Но вот уже и Яуза осталась позади со своей тихой мелкой темной водой, и Земляной Вал с тротуарами по обеим сторонам, отбойными тумбами, фонарями и ухоженными садами, за которыми видны были крепкие, где в один, а где и в два этажа дома. Широкая Николоямская легла под ноги, берущая чуть вправо у Николоямского переулка с церковью Николы на Ямах на углу, опоясанной железной оградой. Дальше, на углу с Малой Алексеевской, стояла церковь Алексия митрополита с куполом луковкой, наискось от нее, через улицу — пятикупольный Сергий Радонежский — словом, тут было кого попросить о заступничестве: и Николу-угодника, и чудотворца-митрополита, исцелившего от слепоты жену ордынского хана, и Сергия преподобного, великой доброты святого человека… Все святые, молите Бога о нас, грешных!
За Николоямской, продолжая ее, потянулась Воронья улица. Почти в самом ее начале за пологими низкими холмами с петляющим по ним светло-желтым проселком видны были слева храмы и дома Рогожского старообрядческого поселка, с зелеными куполами и кровлями. Вот миновали полосатый верстовой столб с отдыхающими у его подножия перехожими людьми, и вот она — Рогожская застава, где за Камер-Коллежским валом хлопотами доктора Гааза выстроен был длинный, в один этаж, но просторный дом — последний московский привал перед выходом на Владимирку, последняя ночевка на московской земле, последняя щедрая московская милостыня, а дальше… Един Бог знает, что будет с человеком дальше. Но расстилается впереди, ведет в страну летнего незаходящего солнца и в долгую зимнюю ночь дальняя дорога — и пойдут, побредут друг за другом по краю Владимирки, а по устлавшему дорогу щебню покатят в обе стороны почтовые кареты, помчатся дилижансы с путешествующим народом: кто в гости, кто присмотреть местечко для жизни подалее от шумной Москвы, кто, напротив, из какого-нибудь захолустья искать счастья в старой столице, а может, и в самом Петербурге, но больше всего купцов, спешащих на Нижегородскую ярмарку, где близится время самых крупных торгов.
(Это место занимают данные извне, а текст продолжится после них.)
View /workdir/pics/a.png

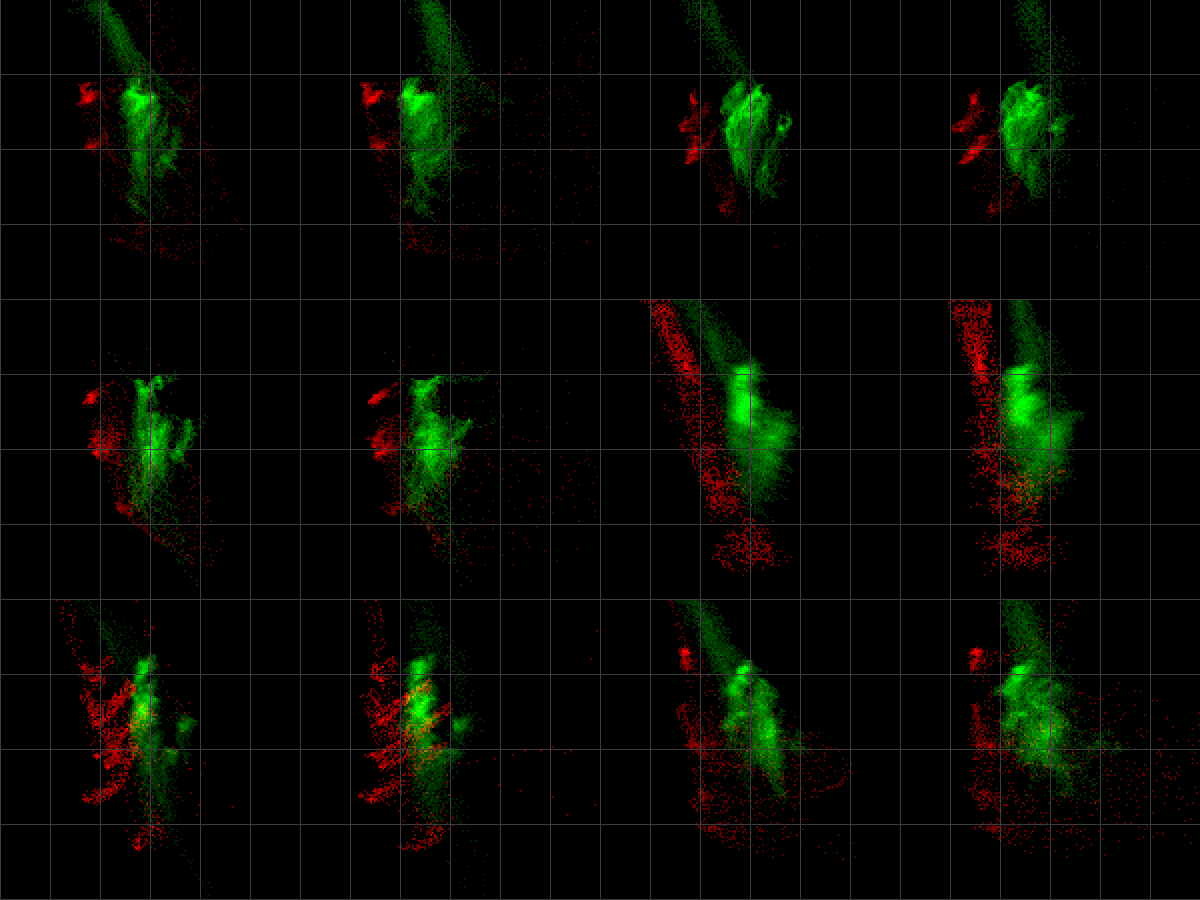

Встанут поодаль и тяжелым взглядом будут смотреть вслед темные леса, и только как бы выбежавшие вперед березовые рощи махнут бело-зеленым платочком: прощайте! прощайте! Торопится, спешит Россия, нахлестывает лошадей — покупать, продавать, играть свадьбы, крестить, погребать — и, поглощенная заботами, рассеянным взором скользнет по бредущим за высаженными вдоль тракта деревьями скованным людям. И лишь спустя некоторое время виноватое чувство примется тревожить сердце. Кто там, в той скорбной череде? Не сын ли мой, покинувший дом уже три года назад? Не брат ли, которому не помог я в его беде? Не дочь ли, за своевольный выбор изгнанная из семейного круга? Не старуха ли мать, кормившаяся подаянием? Не пришлец ли, которому я отказал в приюте? Не сирота ли, чаявший и не получивший от меня участия? И напрасно нашептывает успокаивающий голос, что все они там преступники и злодеи и бредут на каторгу или на поселение в трудах и слезах искупить свою вину. Ах, напрасно! Может, и виноваты. А мы перед ними — неужто безвинны? Разве не наше равнодушие погубило их? Не наша скупость? Не наш ли неправедный суд объявил невинного злодеем? Проносятся кареты, храпят, роняя кипенно-белую пену, лошади, тянутся обозы, всех разгоняя на своем пути, стремглав мчится фельдъегерь с важной депешей под тремя печатями в особой сумке, пулями летит из-под колес щебенка, а то вдруг частой гулкой дробью начнут выстукивать по настилу мостов копыта. Крикнуть бы им всем, всей России: постой! куда ты? Оберни любящее лицо к твоим несчастным и сохрани в них надежду, без которой ни одному человеку не выжить в этом мире.